On Monday, September 12, 1927, Charles A. Lindbergh (1902-1974) lands his Spirit of St. Louis in Spokane during his nationwide tour of 75 cities following his epic trans-Atlantic flight of May 21. Dignitaries from the city, state, and the military, as well as hundreds of ordinary admirers greet him at the airport. Only the grandstand at the fairground is large enough to accommodate the larger crowds waiting to honor him and hear his speech. The day’s festivities culminate in a banquet at the Davenport Hotel.
Before landing at Parkwater Aviation Field (soon to be renamed Felts Field) at 2:04 that rainy afternoon, Lindbergh swooped “so low” over the old Interstate Fairgrounds (later Playfair Race Track) to greet the 20,000 awaiting his arrival “that one actually could read Spirit of St. Louis on its aluminum cowling” (Lemon). (The plane, built by the Ryan Aircraft Company of San Diego, was named in honor of St. Louis boosters who financed it.)

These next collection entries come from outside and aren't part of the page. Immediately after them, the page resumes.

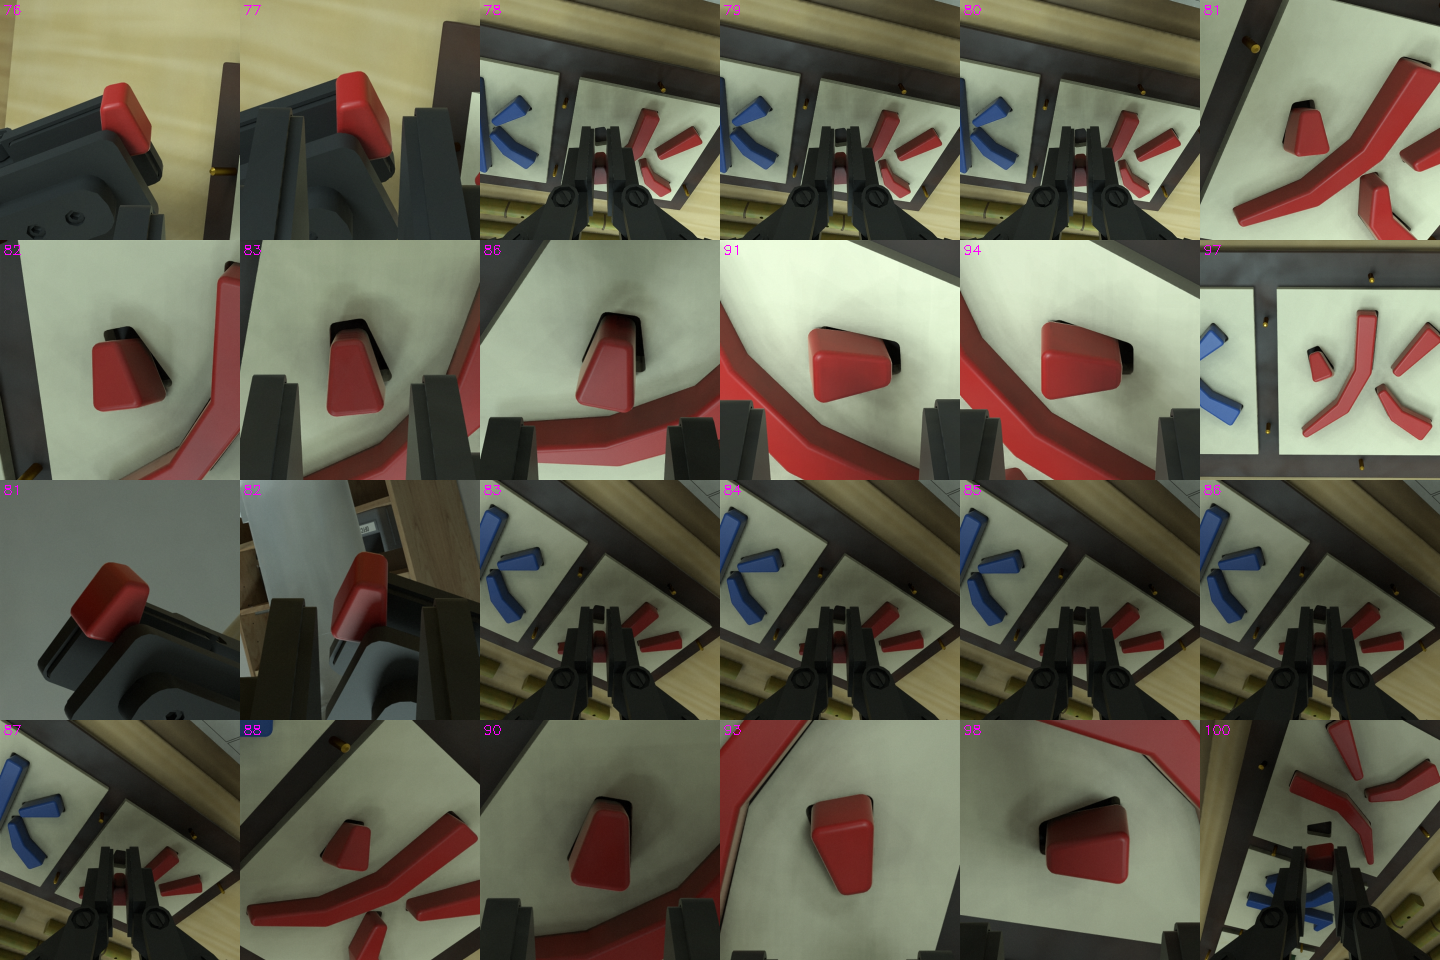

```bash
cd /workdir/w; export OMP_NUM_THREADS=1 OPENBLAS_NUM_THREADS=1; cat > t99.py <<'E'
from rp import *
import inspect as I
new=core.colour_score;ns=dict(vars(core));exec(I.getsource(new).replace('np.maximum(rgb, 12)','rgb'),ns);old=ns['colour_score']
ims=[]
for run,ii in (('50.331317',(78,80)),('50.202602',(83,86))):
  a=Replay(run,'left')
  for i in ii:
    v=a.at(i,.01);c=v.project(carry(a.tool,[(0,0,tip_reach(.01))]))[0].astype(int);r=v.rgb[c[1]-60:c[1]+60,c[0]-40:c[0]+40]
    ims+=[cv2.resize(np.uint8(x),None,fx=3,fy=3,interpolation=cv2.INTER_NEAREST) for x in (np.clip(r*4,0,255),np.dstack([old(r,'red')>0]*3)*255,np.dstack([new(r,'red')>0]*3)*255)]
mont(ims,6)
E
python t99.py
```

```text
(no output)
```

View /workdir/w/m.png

When the Spirit of St. Louis came into view, the welcoming committee at Parkwater/Felts Field had to clear the runway of the surging crowd so Lindbergh could land. The dignitaries on hand to greet him personally included Washington Air National Guard Commandant Major John T. “Jack” Fancher (1892-1928), Governor Roland H. Hartley (1864-1952), Mayor Charles A. Fleming, and Harlan I. Peyton (1894-1958), a Spokane investment tycoon who had been a flight instructor during World War I. The local men were prominent supporters of the National Air Races to be held in Spokane during the week of September 21.
Lindbergh on Aviation
A limousine soon whisked Lindbergh to the fairgrounds, a few miles to the west, to the waiting throngs that included school children let out for the day. Fortunately, the heavy rain and wind moderated to a drizzle in time for Lindbergh’s speech, in which he asserted that aviation had come of age: “We have today advanced to a stage where the airplane is entirely practical. Commercial aviation compares in safety with all other forms of transportation.” He emphasized that air mail, freight, and passenger service were now “proven uses for the airplane” and that commercial aviation, which was safe, should not be confused with stunt flying, experimental, and “pioneering aviation,” as well as “distance flights,” which were still inherently dangerous (“Lindy Said”).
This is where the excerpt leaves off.